Que cara da felicidade, Sérgio. A habilidade de algumas meninas para se comunicar é espantosa. Aqui tem um tal de cabeça de cone, o João Lucas, que ainda não fala nada, com quase um ano e meio. O consolo é que alguns tios dele só falaram aos dois anos. Mas faz uma barulhada ininteligível com a boca. Provavelmente acha que pertence à tribo dos bocas barulhentas. Para ser aceito na tribo, é necessário fazer os mesmos ruídos estranhos que fazem os adultos. Fomos ao shopping domingo comprar umas roupas de frio para ele, mas o danadinho se recusou terminantemente a vestir qualquer uma. Fugiu três vezes do provador, vestindo apenas uma fralda meio caída. Ele é rapidíssimo. Fugia para não ter que provar a roupa e também para ficar olhando, através da mureta de vidro, a movimentação no andar inferior da loja. Compramos as roupas pela numeração. Outra coisa meio inesperada é a preferência dele por brinquedos. Minha casa ainda tem uma imensidão de brinquedos femininos, antigamente pertencentes às seis netinhas, agora mais crescidas. Nada mais natural que um menino, tendo todos esses brinquedos à disposição, brinque de casinha, com panelinhas, bonecas e tudo mais do universo das meninas. Ele não foi reprimido por ninguém. E eu acredito de verdade que a atitude dos adultos é determinante nessa escolha, pois uma criança não tem como distinguir o sexo dos brinquedos. Experimentou todos. Do montão de brinquedos, ele adora um patinete, mas para fazer girar a roda ou tentar arranca-la. Fora isso, só brinca com dois objetos: uma miniatura de carrinho vermelho, fazendo vrummm, e uma bola, que chuta e sai correndo atrás. Rendida, a tia-avó psicóloga e feminista acabou comprando um carrinho de bombeiros à pilha e com sirene. Ele tem um pouco de medo da movimentação e da sirene. Prefere brincar com carro desligado, fazendo ele próprio o vrummm. Aliás, vrummm parece ser a única palavra do vocabulário dele. Lembrei de outra preferência: é louco por uma galinha de madeira e chora se não puder brincar com ela. Trata-se de uma peça frágil de artesanato que fica na varanda, para desespero da minha mulher. Com certeza, vai conseguir falar como a marina assim que chegar aos 8 anos.

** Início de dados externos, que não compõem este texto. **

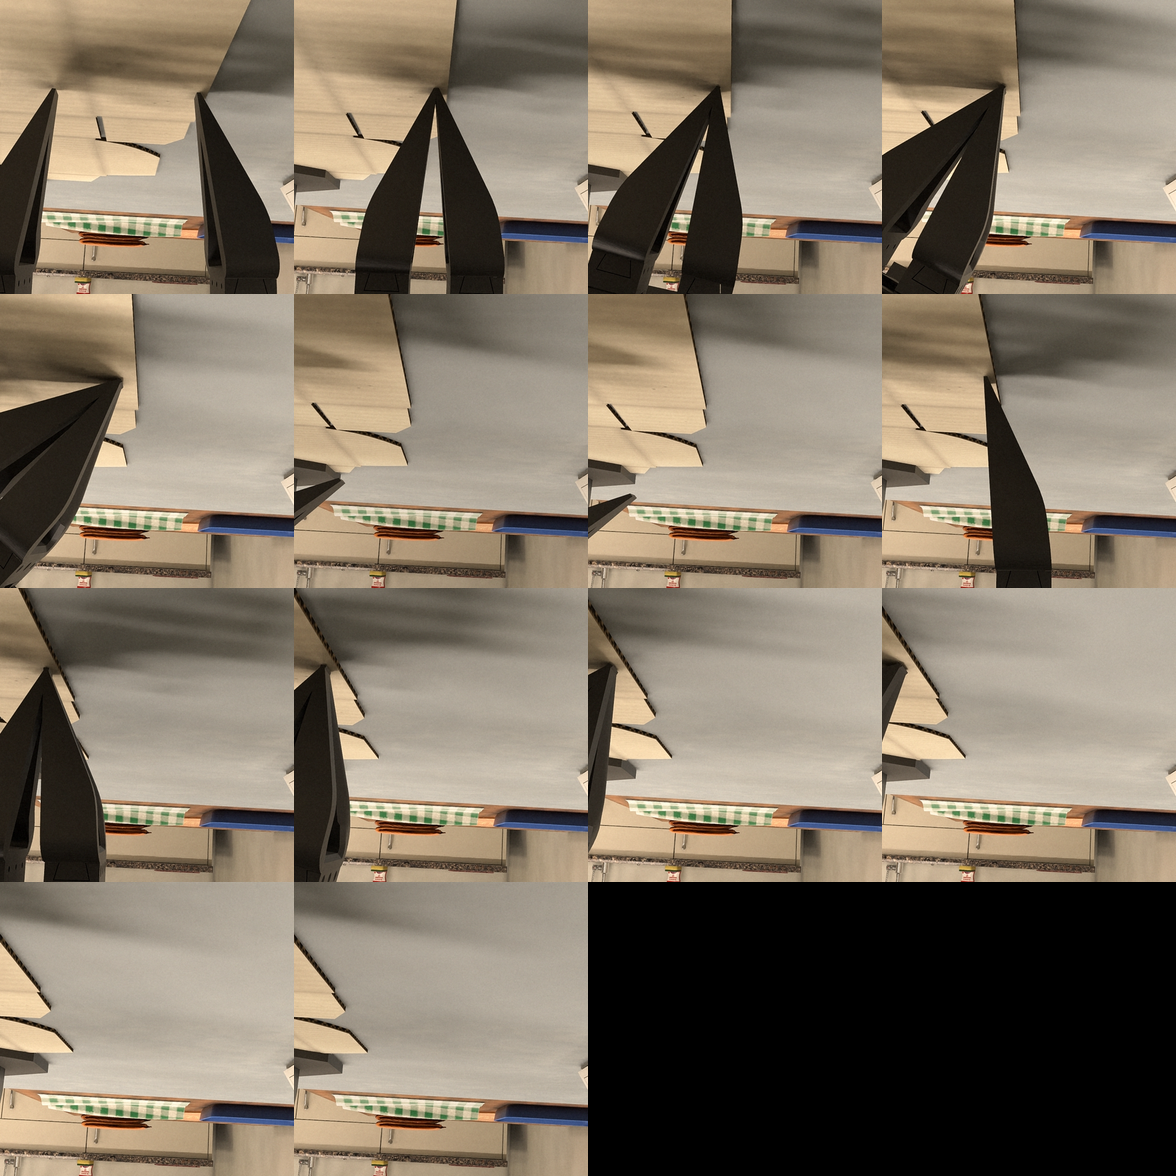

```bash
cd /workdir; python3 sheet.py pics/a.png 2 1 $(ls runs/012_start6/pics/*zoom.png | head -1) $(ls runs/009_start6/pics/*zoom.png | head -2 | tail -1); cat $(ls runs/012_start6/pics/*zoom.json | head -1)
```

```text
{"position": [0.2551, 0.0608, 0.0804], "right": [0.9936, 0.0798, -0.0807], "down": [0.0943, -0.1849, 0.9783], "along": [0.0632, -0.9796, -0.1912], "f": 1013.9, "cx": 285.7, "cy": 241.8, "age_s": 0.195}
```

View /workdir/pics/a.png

Deliciosos os textos. Fortaleceu minha esperança.
Aos 8 anos o João Lucas com certeza vai chamar LCT para caminhar. Marina aos 15 será a autora dos textos editados pelo avô.
Vrummmmm proceis!
Luiz e Sérgio.
No Universo
os deuses em forma de estrelas
brincavam de esconde-esconde
como crianças mágicas.
Vrum pra nós, Miltinho!
Luiz Carlos, não se preocupe com isso da língua do cabeça de cone ainda estar enrolada. Super, super normal. O fantástico é como de repente, do nada, desenrolada, e os bichinhos saem falando tudo!
Agora, vem cá: dá pra não ter cara de felicidade com esse bichinho no colo, a mãozinha dela no meu peito?
Abração.
Sérgio
As duas fotos são lindas, mas a do pai da Marina, é maravilhosa. Merece um lindo porta-retrato!
Um beijo, querida Marina.
MH
Deve dar orgulho mesmo vê-la flexionando os verbos e não comendo o “d” dos gerúndios (algo raro hoje em dia até com ex-presidentes).
Pluralizar o “venha” nessa idade não é comum. Mas eu acho tão bonitinho criança trocando letra, falando “errado”. É uma fase que passa rápido, porque elas aprendem e evoluem super depressa, ainda mais no caso da Marina.
Adorei as fotos e a ideia da Mary de amarrar os dois com a blusa do vovô.